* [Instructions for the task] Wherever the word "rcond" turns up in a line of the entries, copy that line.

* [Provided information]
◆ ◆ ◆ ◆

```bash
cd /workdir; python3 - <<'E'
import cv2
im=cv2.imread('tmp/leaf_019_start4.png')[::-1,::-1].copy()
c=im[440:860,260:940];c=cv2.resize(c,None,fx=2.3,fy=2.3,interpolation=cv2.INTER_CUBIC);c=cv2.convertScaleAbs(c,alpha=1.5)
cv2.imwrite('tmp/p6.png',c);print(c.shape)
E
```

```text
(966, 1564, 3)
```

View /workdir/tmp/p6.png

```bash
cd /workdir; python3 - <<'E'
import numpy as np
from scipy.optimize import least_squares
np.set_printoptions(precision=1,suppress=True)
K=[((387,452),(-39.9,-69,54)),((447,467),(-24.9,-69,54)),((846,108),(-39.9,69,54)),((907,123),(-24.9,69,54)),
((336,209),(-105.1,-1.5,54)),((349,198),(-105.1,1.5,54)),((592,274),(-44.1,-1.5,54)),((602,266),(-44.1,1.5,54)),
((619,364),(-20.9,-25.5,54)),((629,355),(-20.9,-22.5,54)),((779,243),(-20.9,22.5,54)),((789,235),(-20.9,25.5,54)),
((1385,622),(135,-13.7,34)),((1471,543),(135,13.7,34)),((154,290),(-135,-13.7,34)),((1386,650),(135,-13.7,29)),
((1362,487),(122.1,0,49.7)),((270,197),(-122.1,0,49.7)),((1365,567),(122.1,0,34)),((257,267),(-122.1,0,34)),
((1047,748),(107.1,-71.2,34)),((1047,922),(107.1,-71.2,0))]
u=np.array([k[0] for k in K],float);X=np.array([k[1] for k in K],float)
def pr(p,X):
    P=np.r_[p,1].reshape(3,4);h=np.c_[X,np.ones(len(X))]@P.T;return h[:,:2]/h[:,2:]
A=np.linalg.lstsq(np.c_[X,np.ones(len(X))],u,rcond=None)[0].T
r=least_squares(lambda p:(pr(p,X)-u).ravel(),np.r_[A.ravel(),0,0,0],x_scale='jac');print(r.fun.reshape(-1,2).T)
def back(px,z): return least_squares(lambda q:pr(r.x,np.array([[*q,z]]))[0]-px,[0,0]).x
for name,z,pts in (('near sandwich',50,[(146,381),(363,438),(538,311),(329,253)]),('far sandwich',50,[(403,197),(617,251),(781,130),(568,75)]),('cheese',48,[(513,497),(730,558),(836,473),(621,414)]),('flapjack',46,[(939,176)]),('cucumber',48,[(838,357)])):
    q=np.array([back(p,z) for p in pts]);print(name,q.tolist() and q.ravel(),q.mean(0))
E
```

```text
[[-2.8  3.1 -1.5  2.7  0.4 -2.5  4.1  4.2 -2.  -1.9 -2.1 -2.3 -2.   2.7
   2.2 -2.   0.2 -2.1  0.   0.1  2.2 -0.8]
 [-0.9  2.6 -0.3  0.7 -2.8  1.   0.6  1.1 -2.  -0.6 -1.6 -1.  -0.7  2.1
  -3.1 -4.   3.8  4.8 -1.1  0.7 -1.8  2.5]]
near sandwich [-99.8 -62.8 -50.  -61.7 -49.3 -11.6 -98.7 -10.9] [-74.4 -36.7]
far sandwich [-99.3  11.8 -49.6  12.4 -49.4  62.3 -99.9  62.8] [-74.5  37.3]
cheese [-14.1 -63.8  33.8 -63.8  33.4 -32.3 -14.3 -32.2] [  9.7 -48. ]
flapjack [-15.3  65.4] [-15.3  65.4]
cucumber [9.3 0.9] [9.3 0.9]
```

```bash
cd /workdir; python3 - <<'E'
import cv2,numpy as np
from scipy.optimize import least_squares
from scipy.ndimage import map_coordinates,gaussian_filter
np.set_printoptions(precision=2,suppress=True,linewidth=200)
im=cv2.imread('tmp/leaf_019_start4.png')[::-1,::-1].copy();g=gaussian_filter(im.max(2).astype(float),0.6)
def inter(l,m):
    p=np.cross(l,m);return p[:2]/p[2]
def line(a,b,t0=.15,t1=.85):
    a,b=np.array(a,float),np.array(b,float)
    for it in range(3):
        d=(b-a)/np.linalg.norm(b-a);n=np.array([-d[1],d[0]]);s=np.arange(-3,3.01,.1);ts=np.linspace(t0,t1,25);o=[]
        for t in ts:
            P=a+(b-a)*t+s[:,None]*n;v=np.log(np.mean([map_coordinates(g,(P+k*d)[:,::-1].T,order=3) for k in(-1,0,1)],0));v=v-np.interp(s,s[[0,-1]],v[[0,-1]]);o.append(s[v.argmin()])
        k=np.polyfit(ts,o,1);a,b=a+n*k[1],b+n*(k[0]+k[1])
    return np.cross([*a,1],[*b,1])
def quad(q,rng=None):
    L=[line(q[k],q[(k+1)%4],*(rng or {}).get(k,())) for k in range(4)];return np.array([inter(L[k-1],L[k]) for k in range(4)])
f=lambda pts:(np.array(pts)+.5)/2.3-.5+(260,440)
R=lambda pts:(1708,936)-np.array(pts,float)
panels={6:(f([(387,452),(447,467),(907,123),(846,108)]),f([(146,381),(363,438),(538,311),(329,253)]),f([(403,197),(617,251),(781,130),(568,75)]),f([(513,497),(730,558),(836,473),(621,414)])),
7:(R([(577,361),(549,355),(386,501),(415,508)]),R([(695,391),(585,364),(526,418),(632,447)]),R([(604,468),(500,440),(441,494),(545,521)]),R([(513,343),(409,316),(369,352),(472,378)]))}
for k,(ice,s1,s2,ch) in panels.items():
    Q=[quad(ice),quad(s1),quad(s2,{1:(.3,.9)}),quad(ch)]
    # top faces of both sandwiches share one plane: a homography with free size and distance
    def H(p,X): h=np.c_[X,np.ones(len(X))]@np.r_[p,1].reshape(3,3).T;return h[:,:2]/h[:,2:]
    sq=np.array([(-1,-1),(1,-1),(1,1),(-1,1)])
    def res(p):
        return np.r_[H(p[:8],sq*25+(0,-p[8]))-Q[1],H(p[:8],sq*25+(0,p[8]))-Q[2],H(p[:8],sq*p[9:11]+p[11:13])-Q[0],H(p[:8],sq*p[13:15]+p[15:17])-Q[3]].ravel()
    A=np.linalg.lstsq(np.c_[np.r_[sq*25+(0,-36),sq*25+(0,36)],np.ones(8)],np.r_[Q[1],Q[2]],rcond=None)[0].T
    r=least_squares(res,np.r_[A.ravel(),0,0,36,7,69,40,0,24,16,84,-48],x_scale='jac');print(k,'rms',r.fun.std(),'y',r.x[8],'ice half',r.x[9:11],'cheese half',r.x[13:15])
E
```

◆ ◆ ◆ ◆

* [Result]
A=np.linalg.lstsq(np.c_[X,np.ones(len(X))],u,rcond=None)[0].T
    A=np.linalg.lstsq(np.c_[np.r_[sq*25+(0,-36),sq*25+(0,36)],np.ones(8)],np.r_[Q[1],Q[2]],rcond=None)[0].T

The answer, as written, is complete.